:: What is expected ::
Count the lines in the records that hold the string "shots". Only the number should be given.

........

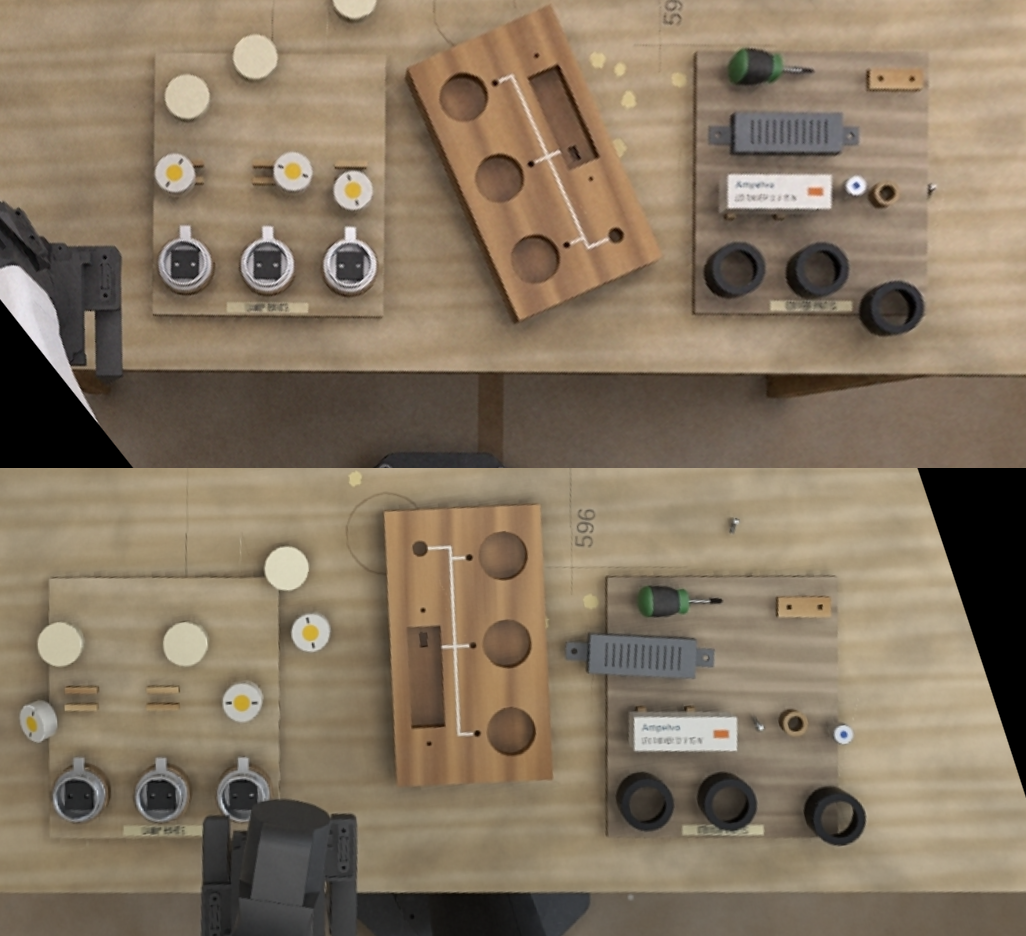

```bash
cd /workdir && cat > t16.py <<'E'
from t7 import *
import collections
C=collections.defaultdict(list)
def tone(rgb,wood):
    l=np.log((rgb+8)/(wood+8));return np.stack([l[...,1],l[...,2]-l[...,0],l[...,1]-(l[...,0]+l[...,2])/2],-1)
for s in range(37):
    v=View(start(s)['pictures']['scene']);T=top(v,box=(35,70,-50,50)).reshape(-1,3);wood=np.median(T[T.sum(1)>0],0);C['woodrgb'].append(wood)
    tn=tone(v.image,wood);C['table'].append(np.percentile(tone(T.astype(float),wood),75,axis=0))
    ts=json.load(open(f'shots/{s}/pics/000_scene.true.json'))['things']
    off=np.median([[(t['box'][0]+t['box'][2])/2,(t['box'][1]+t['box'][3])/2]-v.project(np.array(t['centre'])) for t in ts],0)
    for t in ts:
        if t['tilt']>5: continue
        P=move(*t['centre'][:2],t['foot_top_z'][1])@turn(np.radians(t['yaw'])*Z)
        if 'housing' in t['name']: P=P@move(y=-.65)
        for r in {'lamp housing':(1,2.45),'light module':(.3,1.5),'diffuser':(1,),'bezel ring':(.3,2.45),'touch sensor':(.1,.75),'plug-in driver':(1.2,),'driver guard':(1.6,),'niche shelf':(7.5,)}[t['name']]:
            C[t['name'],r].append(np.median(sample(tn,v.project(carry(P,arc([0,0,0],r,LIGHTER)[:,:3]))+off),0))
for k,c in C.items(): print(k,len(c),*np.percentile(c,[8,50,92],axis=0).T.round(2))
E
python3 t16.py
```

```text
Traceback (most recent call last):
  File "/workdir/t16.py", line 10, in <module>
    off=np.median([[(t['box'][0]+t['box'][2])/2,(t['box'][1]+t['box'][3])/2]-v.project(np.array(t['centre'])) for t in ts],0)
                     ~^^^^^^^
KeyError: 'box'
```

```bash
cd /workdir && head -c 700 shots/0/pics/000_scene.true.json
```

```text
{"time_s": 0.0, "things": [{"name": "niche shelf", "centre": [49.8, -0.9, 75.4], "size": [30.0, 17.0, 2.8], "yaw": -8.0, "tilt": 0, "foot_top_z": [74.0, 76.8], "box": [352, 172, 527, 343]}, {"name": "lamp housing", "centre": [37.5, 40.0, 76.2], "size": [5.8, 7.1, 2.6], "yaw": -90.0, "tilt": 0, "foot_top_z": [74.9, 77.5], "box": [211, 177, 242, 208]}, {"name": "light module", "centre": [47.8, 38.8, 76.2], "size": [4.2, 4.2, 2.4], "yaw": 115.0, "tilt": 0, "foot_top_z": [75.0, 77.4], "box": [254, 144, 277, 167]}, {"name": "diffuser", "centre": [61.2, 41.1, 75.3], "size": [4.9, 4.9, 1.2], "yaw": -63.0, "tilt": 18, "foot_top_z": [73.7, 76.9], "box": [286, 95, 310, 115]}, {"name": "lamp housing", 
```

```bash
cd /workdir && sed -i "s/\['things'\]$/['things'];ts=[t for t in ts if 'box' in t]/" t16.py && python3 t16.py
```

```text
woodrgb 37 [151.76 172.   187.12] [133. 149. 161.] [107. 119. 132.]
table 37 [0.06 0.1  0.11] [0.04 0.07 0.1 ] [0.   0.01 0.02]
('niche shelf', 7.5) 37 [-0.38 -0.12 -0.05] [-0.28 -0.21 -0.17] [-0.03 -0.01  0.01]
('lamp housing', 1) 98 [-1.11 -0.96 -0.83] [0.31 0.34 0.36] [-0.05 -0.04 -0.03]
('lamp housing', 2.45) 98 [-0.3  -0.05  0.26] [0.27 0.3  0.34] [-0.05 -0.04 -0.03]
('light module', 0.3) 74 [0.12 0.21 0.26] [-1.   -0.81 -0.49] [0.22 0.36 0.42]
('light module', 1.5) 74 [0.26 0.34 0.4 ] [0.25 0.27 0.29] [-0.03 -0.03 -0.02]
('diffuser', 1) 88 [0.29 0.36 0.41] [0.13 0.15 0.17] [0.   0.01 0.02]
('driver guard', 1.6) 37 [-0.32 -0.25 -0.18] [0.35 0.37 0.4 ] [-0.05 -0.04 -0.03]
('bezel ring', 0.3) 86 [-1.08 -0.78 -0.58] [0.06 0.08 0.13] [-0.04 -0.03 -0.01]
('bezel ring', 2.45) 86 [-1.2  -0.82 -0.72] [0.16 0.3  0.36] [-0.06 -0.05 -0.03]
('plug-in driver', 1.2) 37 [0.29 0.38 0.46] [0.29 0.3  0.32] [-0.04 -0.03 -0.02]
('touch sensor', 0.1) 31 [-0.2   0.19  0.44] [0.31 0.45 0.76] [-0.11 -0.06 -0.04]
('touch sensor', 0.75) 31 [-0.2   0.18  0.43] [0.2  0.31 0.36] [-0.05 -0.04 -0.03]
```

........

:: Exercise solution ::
2